Senada dengan Ferrawaty, Fauzi tak mau ngoyo meraup keuntungan yang lebih besar dari rumah makan yang mempekerjakan lima pegawai itu. ”Saya pindah ke Jakarta tahun 1983 lalu membuka Pagi Sore,” ujar lelaki kelahiran Kabupaten Simalungun, Sumatera Utara, tersebut.
Berawal dari berjualan di warung semipermanen di emper toko, Jalan Bendungan Hilir Raya, Pagi Sore sudah berpindah enam kali hingga sekarang. ”Pindah-pindahnya masih di sekitar situ. Dulu, mertua saya buka rumah makan, namanya Pagi Sore juga. Saya pakai saja nama itu,” katanya.
Setiap hari, Fauzi berangkat dari rumahnya di Kelurahan Mampang Prapatan, Kecamatan Mampang Prapatan, Jakarta, dengan ojek daring. ”Kalau bangunan Pagi Sore, masih ngontrak. Mau beli bangunan, enggak ada uang. Mungkin ngontrak selamanya,” ucapnya.

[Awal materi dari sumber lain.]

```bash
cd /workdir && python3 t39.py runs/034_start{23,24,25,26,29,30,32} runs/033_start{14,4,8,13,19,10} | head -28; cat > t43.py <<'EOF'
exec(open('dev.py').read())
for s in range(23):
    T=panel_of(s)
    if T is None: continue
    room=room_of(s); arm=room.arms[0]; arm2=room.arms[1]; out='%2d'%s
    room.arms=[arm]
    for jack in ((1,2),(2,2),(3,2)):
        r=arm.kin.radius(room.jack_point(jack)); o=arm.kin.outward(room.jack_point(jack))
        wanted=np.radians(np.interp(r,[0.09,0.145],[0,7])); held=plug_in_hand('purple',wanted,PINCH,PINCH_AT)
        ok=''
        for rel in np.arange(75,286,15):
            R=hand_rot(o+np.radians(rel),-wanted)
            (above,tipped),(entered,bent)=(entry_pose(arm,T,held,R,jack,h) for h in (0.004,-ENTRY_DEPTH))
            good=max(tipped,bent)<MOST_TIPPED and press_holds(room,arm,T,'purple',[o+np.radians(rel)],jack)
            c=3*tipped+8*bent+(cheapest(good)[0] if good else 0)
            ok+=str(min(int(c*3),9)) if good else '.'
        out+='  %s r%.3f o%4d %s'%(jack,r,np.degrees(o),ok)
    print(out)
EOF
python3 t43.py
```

Fauzi merasa berkecukupan sehingga menganggap tak perlu berlebihan mengejar harta. Ayah lima anak itu menutup rumah makannya setiap Sabtu dan Minggu. ”Kalau menghitung harga makanan, saya percaya pelanggan saja. Alhamdulillah, semua anak saya lulus perguruan tinggi,” ucapnya.
Itulah berkat kesetiaan Pagi Sore.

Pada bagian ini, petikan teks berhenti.